А. М. Мы расположились в научно-популярном жанре, в основе которого лежит текст. У нашего нарратива просветительский характер: нам важно было донести всю эту информацию, поэтому мы попытались упихать всё, что хотели сказать, в надписи и титры. У птиц свой язык — территориальные сигналы, сигналы о еде, призыв, а мы не придумали ничего, кроме слов, чтобы сообщать информацию. Слова — это наша сигнальная система, наш голос. В спектакле он звучит вторым, но всё-таки звучит.

О настоящем и будущем

Как вам, создателям «Университета», кажется: человек и птица чему-то могут научиться вместе?

А. М. У человека в принципе колониальный подход ко всем видам: мы берём у мечехвостов кровь, чтобы проверять стерильность медицинских препаратов, и уничтожаем по 20 миллионов кур в месяц, чтобы питаться… Чтобы мы друг у друга учились, нужна жизненная необходимость, а пока что нам не приходится приспосабливаться к птицам — это птицам приходится приспосабливаться к нам. Есть такой образ: Франциск Ассизский беседовал с птицами. Это он их пытался чему-то научить, проповедовал, а не наоборот. Тут хочется передать привет Севе Лисовскому и его замечательному спектаклю «Что ответили птицы Франциску Ассизскому?».

Л. Л. Кто-то говорил, что пение соловьёв произвело очень большое влияние на музыку. У Рамо, композитора эпохи барокко, есть «Перекликание птиц». Это конкретный момент, чему люди научились у птиц: музыке.

«Университет птиц» создавался в первый пандемийный год, 2020. Произошли ли со спектаклем какие-то изменения сейчас?

А. М. Это иммерсивный спектакль, в нём есть интерактив со зрителями — например, в финале можно полетать на крыльях.
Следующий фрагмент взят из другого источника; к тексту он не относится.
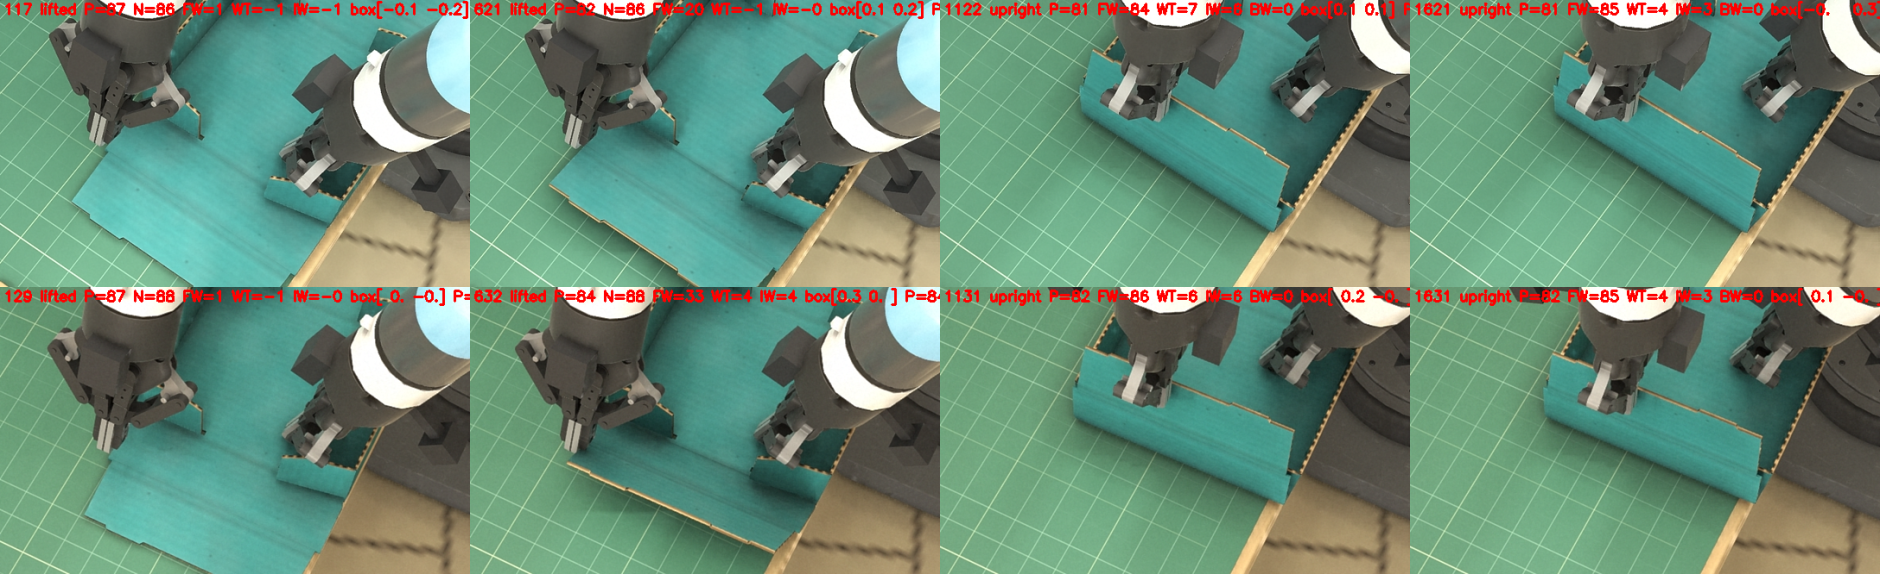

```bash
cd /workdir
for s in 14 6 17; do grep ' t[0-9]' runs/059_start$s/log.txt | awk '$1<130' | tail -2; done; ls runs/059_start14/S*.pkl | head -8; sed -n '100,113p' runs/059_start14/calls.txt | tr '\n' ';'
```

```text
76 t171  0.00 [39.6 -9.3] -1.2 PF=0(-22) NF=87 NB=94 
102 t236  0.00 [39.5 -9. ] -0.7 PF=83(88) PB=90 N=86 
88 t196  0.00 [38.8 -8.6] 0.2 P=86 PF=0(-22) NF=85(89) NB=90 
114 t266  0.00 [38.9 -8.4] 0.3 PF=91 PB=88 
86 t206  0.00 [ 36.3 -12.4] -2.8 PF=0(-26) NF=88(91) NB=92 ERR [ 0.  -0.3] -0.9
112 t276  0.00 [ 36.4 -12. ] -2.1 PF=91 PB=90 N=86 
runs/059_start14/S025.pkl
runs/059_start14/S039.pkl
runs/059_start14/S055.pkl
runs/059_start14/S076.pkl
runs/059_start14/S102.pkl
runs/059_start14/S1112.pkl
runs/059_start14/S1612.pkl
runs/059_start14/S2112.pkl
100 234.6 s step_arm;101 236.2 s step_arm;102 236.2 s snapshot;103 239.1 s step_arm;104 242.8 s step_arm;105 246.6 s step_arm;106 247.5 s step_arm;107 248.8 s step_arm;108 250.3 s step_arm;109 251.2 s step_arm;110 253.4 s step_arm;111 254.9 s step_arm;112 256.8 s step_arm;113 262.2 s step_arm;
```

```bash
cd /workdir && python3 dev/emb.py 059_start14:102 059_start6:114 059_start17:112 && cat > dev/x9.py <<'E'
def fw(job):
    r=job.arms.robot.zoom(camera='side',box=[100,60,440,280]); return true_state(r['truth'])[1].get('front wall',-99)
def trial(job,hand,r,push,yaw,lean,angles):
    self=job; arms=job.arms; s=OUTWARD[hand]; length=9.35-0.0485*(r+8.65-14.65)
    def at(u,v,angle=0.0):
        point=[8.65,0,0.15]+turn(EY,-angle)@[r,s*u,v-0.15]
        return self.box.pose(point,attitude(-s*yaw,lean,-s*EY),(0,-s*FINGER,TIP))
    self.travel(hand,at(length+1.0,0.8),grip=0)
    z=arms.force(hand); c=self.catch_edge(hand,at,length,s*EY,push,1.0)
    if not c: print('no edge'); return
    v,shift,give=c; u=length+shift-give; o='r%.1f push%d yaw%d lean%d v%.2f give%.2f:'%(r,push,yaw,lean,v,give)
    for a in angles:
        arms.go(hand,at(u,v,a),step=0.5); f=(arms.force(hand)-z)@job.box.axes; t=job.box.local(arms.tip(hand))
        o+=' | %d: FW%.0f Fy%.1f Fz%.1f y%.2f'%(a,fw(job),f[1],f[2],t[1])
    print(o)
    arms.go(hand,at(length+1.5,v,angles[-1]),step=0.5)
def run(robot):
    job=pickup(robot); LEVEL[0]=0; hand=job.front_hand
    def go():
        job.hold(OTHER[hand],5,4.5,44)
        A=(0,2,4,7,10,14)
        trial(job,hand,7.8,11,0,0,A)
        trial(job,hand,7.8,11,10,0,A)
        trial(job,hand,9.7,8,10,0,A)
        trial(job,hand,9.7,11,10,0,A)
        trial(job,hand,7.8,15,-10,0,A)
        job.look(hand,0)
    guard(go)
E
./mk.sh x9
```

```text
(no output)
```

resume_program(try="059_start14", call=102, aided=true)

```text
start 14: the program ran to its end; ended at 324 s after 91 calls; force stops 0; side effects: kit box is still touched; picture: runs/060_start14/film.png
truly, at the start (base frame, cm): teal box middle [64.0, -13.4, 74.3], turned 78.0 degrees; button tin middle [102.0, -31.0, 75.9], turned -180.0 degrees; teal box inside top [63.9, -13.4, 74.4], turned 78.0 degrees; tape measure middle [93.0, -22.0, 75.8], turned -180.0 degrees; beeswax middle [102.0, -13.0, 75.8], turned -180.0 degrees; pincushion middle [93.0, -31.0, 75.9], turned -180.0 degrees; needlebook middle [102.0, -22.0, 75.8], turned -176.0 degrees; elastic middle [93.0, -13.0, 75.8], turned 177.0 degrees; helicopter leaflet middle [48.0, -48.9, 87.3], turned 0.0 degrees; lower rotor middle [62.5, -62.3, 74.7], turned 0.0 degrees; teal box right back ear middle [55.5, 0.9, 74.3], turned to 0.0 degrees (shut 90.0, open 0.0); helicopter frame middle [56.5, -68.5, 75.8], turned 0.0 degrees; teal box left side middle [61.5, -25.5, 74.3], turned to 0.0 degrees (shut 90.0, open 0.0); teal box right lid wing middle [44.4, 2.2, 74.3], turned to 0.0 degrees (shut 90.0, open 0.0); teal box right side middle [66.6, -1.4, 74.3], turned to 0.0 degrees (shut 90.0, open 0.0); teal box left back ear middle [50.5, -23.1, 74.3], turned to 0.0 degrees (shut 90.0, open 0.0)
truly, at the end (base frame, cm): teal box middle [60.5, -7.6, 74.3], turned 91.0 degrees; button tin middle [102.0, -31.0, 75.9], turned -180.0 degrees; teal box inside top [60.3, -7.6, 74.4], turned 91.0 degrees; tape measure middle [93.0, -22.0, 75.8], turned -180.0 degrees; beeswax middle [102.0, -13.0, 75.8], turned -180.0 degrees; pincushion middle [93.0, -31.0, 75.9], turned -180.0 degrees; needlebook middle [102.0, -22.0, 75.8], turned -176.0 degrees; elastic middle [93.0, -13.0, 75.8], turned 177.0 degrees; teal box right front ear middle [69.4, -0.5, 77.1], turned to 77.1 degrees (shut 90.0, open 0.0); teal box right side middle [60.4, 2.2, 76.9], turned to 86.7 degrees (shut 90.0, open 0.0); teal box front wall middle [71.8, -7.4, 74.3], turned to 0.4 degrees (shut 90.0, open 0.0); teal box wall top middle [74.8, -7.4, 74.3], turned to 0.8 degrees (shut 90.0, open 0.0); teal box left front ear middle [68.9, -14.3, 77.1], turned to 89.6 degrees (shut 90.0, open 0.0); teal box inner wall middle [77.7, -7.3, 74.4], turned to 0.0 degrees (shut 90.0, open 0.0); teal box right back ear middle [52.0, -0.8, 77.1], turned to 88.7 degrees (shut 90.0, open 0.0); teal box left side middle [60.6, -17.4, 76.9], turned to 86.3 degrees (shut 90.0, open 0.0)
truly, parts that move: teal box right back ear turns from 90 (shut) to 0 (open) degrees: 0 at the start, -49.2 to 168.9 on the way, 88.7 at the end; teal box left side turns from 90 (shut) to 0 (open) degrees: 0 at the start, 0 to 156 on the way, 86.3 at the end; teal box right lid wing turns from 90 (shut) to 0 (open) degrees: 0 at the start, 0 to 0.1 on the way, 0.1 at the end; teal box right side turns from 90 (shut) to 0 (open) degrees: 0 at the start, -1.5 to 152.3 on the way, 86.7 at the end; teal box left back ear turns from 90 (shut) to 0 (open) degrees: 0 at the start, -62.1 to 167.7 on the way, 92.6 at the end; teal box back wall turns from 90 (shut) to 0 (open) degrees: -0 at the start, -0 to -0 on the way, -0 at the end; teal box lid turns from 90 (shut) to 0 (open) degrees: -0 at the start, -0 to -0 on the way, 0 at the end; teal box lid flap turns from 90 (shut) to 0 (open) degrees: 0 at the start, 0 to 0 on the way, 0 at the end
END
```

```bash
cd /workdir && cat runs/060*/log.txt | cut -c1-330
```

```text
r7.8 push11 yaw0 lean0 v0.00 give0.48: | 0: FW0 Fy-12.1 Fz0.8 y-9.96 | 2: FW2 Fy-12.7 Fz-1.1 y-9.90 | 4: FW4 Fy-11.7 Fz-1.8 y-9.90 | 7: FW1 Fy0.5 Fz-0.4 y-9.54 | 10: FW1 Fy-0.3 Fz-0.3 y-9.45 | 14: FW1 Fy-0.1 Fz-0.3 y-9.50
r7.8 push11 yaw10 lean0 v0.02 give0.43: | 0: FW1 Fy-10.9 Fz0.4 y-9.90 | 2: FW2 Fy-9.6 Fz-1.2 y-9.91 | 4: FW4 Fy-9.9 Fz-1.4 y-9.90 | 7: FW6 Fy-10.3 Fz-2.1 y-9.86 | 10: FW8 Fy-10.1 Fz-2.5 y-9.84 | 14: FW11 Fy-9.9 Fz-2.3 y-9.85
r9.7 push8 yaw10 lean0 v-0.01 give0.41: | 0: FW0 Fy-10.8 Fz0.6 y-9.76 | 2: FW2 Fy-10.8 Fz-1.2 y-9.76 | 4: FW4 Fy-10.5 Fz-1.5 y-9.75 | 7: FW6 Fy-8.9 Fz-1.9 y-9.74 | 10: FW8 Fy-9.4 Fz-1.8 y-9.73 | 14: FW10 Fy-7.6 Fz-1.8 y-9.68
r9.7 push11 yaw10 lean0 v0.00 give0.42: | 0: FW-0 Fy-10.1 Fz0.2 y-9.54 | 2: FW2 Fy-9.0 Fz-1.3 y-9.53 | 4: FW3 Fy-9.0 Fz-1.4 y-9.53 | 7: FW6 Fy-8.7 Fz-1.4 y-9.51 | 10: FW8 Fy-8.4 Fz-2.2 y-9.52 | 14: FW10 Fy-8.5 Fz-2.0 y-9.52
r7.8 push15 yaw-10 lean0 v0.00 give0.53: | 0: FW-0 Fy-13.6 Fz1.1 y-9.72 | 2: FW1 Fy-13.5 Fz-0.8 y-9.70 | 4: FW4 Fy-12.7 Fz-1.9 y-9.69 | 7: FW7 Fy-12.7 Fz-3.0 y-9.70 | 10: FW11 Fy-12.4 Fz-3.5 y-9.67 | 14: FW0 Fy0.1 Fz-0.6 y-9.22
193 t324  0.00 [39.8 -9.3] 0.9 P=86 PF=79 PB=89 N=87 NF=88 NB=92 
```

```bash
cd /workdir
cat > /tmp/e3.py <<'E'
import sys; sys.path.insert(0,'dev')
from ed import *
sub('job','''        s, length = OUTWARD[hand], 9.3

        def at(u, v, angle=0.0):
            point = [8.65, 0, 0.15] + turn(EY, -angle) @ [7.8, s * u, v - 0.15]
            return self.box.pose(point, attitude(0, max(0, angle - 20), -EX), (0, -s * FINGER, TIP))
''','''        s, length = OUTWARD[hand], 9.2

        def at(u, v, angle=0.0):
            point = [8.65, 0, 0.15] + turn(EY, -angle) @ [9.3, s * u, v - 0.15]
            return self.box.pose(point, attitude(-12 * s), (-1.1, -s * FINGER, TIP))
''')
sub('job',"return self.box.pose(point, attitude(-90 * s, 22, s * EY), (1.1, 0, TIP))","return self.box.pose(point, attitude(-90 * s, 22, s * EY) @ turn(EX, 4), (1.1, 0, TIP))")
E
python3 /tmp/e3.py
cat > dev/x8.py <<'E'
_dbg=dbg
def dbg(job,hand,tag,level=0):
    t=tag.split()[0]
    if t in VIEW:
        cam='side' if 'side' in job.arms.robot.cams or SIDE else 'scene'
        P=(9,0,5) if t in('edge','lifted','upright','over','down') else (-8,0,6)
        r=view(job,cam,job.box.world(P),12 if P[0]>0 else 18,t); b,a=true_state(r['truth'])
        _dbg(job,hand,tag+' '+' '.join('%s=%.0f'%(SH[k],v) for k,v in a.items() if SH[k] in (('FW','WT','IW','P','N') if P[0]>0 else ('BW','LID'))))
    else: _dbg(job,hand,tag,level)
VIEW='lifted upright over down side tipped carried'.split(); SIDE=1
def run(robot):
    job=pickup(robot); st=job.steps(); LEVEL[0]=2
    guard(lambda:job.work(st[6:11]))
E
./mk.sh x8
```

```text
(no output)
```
На предыдущем показе (8 апреля 2022 — прим. ред.) зрители стали передавать крылья друг другу. До этого их брали из рук перформерок и возвращали обратно, а тут стали друг с другом взаимодействовать. Мы сами ведём спектакль, поэтому видели, как это произошло. 

Если говорить в целом, то спектакль через какое-то время после создания настраивается: по ритму, по взаимодействию со зрителем. Мы видим изменения даже по отношению к реальности. Это комплимент себе, но «Университет птиц» воздействует эмоционально тонко — видно, с каким настроением выходят зрители, да и мы сами. В последнее время появилось трагическое звучание.

Л. Л. Конечно, важно, что это спектакль мирного времени. В один из первых дней после 24 февраля я видел подпись под видео, что обстрелы распугали птиц. Тогда меня поразил этот комментарий, но сейчас уже, кажется, не до того. Когда происходят такие вещи, у людей загрубляется восприятие, и на испуганных птиц перестают обращать внимание.

А. М. Да, по масштабу наш спектакль сейчас стал, скорее, развлечением для детей. Не могу сказать, что он достаточно резонирует с происходящим. В нём слишком много утешающего, он сразу сообщает людям: «Всё хорошо». Интонация успокаивает, но это иллюзорное, ложное чувство.

Как думаете, что бы птицы сейчас могли сказать людям?

А. М. Мы можем только слушать и интерпретировать. Вчера были в Свиблово, утки так орали! 

Л. Л. Это у них сейчас выбор места для гнездования, как раз поздняя весна. 
А. М. Вообще птицы во что бы то ни стало показывают торжество жизни. Но это помимо нас происходит, не к нам обращено. Вообще людям бы друг друга послушать внимательно. Или, не знаю, всем вместе сесть и послушать птиц — что-то нужно, чтобы это всё заканчивалось, а то очень тяжело.